Inilah tugas mahasiswa, dan cendekia. Mahasiswa, dan cendekia, seperti yang dikatakan Daniel Dhakidae, tidak dapat melepaskan diri dari modal, kebudayaan, dan realitas sosial. Mereka harus membongkar dan mempersoalkan realitas yang direkayasa. Gerakan ini teruangkap dalam kegiatan penelitian kuanitatif dan kualitatif, publikasi jurnal, perbincangan, diskusi, konsolidasi intelektual, opini, dll.

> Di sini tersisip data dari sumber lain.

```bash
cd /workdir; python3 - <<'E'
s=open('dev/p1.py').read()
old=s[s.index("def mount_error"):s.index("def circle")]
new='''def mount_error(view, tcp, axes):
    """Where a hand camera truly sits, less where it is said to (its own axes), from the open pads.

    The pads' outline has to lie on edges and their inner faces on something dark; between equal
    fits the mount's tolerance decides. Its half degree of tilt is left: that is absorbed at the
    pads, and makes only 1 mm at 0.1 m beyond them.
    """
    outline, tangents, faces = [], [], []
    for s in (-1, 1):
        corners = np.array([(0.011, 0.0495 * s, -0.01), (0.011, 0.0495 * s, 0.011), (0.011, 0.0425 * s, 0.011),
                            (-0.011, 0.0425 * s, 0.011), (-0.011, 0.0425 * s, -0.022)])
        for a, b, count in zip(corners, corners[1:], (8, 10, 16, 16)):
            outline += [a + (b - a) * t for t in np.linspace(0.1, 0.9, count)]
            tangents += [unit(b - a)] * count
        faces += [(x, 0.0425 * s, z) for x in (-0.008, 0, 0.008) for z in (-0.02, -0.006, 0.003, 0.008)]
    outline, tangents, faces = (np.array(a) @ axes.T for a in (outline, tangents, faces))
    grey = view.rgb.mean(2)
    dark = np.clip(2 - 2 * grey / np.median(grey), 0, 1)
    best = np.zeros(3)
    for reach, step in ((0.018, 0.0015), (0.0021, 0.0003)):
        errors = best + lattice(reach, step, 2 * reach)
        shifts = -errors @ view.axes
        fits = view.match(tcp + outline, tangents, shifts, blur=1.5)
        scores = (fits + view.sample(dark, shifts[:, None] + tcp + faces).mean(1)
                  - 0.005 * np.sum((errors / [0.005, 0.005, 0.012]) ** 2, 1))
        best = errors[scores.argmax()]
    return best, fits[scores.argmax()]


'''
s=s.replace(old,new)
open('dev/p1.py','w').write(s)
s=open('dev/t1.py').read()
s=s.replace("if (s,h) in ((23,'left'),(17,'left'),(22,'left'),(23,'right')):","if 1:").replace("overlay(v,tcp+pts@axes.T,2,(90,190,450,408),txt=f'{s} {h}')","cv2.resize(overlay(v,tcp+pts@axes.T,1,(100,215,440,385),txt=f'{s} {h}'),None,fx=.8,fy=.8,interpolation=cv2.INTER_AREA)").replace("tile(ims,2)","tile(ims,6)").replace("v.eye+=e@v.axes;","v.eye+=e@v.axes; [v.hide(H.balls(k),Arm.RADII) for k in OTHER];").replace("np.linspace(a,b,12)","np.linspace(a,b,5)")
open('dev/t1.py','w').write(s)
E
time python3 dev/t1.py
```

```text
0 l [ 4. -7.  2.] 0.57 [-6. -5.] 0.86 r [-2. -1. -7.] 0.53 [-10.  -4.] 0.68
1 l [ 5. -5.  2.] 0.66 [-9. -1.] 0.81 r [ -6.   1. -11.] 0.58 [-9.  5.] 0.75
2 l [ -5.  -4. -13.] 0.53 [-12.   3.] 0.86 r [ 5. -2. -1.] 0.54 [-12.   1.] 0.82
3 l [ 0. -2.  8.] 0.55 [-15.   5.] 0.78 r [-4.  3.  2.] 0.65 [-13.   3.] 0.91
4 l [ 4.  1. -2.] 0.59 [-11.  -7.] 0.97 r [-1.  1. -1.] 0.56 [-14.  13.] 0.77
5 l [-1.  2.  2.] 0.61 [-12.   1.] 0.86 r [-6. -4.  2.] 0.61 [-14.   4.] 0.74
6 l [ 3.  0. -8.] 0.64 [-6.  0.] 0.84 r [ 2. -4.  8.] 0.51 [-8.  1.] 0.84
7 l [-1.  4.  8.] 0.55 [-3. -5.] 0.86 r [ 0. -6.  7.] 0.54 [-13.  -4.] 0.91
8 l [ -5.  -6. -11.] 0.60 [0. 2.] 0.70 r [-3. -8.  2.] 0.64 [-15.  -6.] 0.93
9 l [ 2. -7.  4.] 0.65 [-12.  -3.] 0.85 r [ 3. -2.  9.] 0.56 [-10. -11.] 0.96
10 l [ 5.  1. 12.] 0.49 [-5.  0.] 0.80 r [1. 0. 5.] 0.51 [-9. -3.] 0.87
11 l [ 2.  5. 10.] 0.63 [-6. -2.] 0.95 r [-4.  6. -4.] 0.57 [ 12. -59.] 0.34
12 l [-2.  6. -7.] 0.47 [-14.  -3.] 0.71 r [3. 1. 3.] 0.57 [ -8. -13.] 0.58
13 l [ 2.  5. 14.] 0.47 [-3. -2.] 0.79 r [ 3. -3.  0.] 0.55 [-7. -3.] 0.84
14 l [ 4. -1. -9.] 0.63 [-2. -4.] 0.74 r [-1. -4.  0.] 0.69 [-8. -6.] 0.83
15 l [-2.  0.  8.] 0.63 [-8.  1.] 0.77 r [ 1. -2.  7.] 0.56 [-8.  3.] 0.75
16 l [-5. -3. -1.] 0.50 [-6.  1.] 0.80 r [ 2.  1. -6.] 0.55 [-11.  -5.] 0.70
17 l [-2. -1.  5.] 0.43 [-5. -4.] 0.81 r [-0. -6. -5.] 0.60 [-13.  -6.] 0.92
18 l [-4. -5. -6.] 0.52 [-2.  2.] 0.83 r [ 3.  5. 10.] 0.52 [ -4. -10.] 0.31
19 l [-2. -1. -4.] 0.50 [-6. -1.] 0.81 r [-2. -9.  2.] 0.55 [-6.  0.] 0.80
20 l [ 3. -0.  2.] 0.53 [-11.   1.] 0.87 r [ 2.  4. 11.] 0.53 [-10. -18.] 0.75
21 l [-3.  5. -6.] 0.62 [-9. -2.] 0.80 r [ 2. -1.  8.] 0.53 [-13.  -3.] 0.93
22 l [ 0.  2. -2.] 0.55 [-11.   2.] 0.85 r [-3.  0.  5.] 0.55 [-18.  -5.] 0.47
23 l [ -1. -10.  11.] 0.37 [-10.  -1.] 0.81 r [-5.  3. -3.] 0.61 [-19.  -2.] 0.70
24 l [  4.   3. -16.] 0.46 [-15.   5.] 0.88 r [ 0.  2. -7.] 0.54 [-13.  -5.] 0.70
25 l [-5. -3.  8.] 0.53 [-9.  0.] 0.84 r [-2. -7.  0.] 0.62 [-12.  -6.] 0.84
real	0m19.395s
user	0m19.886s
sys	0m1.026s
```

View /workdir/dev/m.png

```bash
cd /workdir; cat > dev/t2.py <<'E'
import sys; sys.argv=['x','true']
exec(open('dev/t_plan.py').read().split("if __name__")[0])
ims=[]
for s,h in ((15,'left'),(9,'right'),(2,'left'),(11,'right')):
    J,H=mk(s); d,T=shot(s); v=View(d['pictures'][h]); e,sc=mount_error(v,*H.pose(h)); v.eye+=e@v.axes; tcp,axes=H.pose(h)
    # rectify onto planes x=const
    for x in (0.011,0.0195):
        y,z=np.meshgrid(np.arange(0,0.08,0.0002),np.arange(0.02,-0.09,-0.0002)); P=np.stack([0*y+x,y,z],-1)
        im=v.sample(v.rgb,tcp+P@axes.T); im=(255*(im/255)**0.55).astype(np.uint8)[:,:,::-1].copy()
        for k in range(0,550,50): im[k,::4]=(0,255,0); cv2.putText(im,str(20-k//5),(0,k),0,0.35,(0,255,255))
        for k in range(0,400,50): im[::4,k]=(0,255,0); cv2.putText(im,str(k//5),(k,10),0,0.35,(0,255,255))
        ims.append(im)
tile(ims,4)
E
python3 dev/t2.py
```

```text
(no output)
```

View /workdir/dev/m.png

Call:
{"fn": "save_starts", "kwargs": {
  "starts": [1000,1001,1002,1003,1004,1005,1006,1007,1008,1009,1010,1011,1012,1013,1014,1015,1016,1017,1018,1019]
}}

Proyek intelektual ini berguna tidak hanya membebaskan kaum muda dari mental letting it rot, tetapi juga pembebasan kesadaran masyarakat umum dari kecenderungan membiarkan nasib mengendalikan hidup (fatalisme). Mahasiswa dan cendekia memberikan kesadaran kepada masyarakat melalui apa yang disebut Paulo Freire sebagai konsientisasi bahwa tidak ada realitas alami (nature reality) yang ada begitu saja dari sana, tetapi selalu direkayasa dan dikonstruksi oleh kelompok dominan, seperti kapitalis, arsitek, dan penguasa politis agar sesuai aturan dan kepetingannya. Mempersoalkan realitas adalah proyek mengendalikan ketakterkendalian manusia.
Apabila konsolidasi intelektual dan konsolidasi gerakan sosial dilakukan, mental ketakterkendalian individu yang menyerah pada fatalisme dan mental letting it rot dapat dikendalikan. Namun demikian baik mahasiswa maupun cendekia bukanlah sosok dokter ilmu pengetahuan yang dapat menawarkan solusi definitif atau memberikan resep atas persoalan kronis realitas sosial. Kalau mereka mempersoalkan realitas sosial yang direkayasa, mereka telah menjalankan tugas epistemis dan aksiologisnya.
Dunia memang tidak dapat dikendalikan, tetapi sejarah dunia bisa direkonstruksi dan diubah. Proyek ini dapat tercapai apabila adanya upaya dari individu dan dari pihak luar mengendalikan ketakterkendalian seseorang atau kelompok masyarakat tertentu terhadap kecenderungan letting it rot atau fatalismenya. Sederhananya, seseorang atau kelompok orang dapat dikendalikan dari ketakterkendalian itu, apabila adanya konsolidasi intelektual dan konsolidasi gerakan sosial dari pihak luar.
Dan ini dapat dicapai dengan pertama-tama mempersoalkan realitas sosial yang direkayasa, kedua mempersoalkan kesadaran diri yang mudah direkayasa dan dimanipulasi―mengapa saya mudah direkayasa, ditipu, dan dimanipulasi?―dan yang ketiga membangun dan menghidupkan kembali keakilbaligan asali. Hal ini penting agar seseorang atau kelompok masyarakat disadarkan kembali bahwa mereka menang bukan karena digerakkan oleh kesadaran asali, melainkan kesadaran palsu, sehingga begitu badai perekayasaan realitas datang, mereka tidak akan mudah jatuh dan terperangkap dalam mental letting it rot.
Letting it rot menunjukkan ambruknya tatanan kesadaran dan proyek intelektual individu, dan kesadaran kolektif masyarakat. Namun demikian, seseorang, kata Sia, tidak perlu menunggu “Break down”, baru menyadari “only alone I will cry out now”, tetapi dengan tegas mengatakan “I’m so confident, yeah, I’m unstoppable today”.
Manusia memiliki kesadaran asali, dan tidak perlu menunggu dikendalikan dari pihak luar agar ia sadar bahwa ia, seperti avatar, direkayasa. Sia tegaskan, “I don’t need batteries to play” untuk mengendalikan diri dari mental letting it rot atau fatalisme, sebab manusia bukanlah robot atau avatar yang mudah direkayasa dan dimanipulasi oleh kelompok dominan, seperti kelas kapitalis, dan penguasa politis.